Inn bets its reputation on Southern hospitality
Published 12:00 pm Friday, December 24, 2021
A hometown inn is celebrating a decade in business.
A business can become a fixture in a town’s downtown for a myriad of reasons. Maybe its long existence created a narrative that keeps it on the locals’ radar. On the other hand, a famous (or infamous) history can long be told again and again until the story is taller than any other tale. And maybe, just maybe, the reason a business flourishes is because of what it tries to be, and then becomes just that.
That’s the story of The Inn on Whitworth in Brookhaven.
John Lynch and Jeff Doremus became interested in the building at 210 S. Whitworth Ave. that had housed Pat Hennington’s Progressive Men’s clothes store for, well, “forever.” They bought the building with the intention to one day make it an inn.
Why an inn? It’s quite simple — Lynch and his wife liked to go traveling around, looking for interesting places to stay. One trip brought them to a charming inn in Ripley, Mississippi. So charmed was John that he though he’d like to do the same thing one day — own an inn.
But before that could happen, renovations were needed. Lynch had bought a building before that he renovated into his offices and then sold when some people saw the place and wanted it for themselves. So Lynch knew he could renovate again — he seemed to have a knack for it.
Renovations began in April 2011 and lasted eight months, the inn’s website states. “With Mathis Construction as the general contractor, local doctor and artist Kim Sessums as the design consultant, and a group of five local businessmen as investors, a vision for The Inn on Whitworth was created and brought to life.”
Central Baptist Church moved into the space as a rental while its new church was being built near KDMC. All the while, Lynch and his partners worked together to get the place up to par. Sessums designed the interior of the inn, now called the Inn on Whitworth, and another artist, Ed Williford, has his work displayed there as well.
The inn opened in 2011. Though it started out with five owners, Dr. Shannon Patterson is Lynch’s only current partner in the venture, which consists of two floors, one with regular rooms and upstairs rooms set up like small apartments. Those upstairs rooms are now used mainly for extended-stay customers, though all are rentable as one-night accommodations when available.
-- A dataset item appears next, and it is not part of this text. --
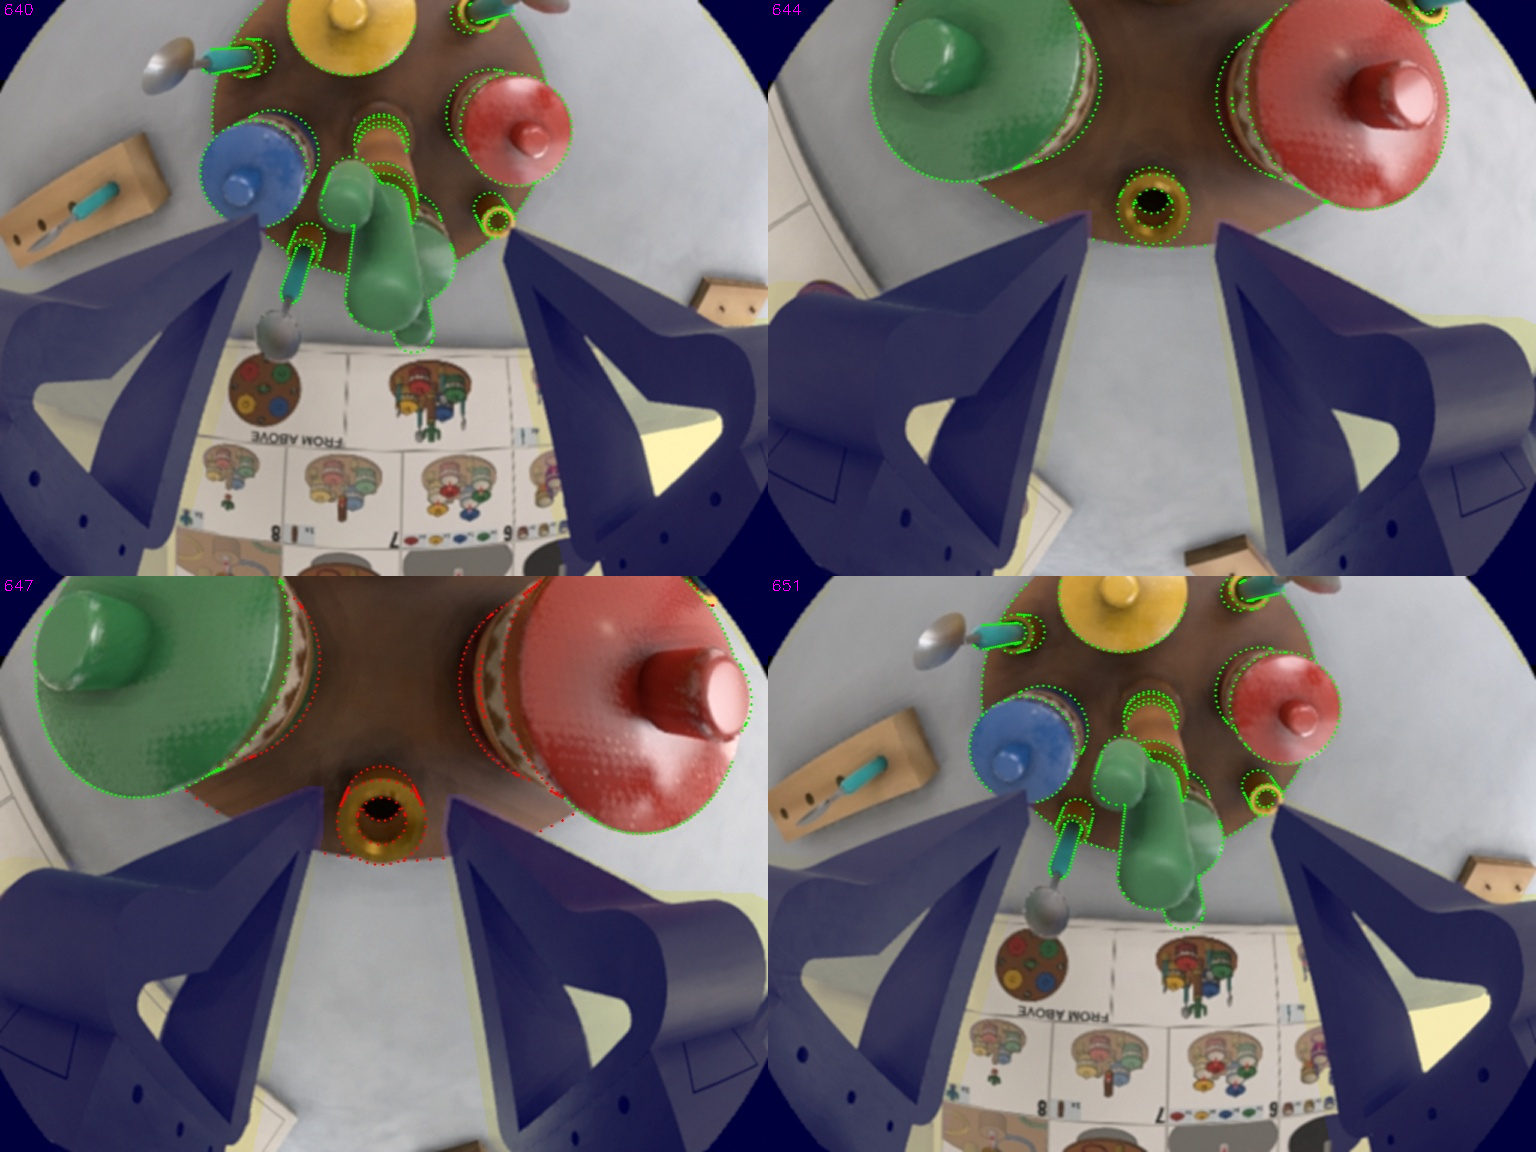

Innkeeper Sallie Williford, Ed’s sister and Lynch’s sister-in-law, says the hotel has organically morphed into one entity, rather than one of an inn and one a business of apartments. There are 14 units and they recently added a conference room after so many requests by past guests who wanted to be able to use a space to host their own events.
But why is the inn still going strong after 10 years — and located deep in a downtown, far from an interstate? Williford said it’s all about the feeling you get when you choose to stay there.
“It’s a really great place to sleep,” she said with burst of laughter before getting more serious. “[At a chain hotel], you miss the local flavor of a place; it doesn’t reflect the town it’s in. The Inn on Whitworth does. It’s on a smaller scale, personable and friendly. Our motto is ‘Where art and architecture meet Southern hospitality.’”
And Williford believes that’s an integral part of the inn’s charm.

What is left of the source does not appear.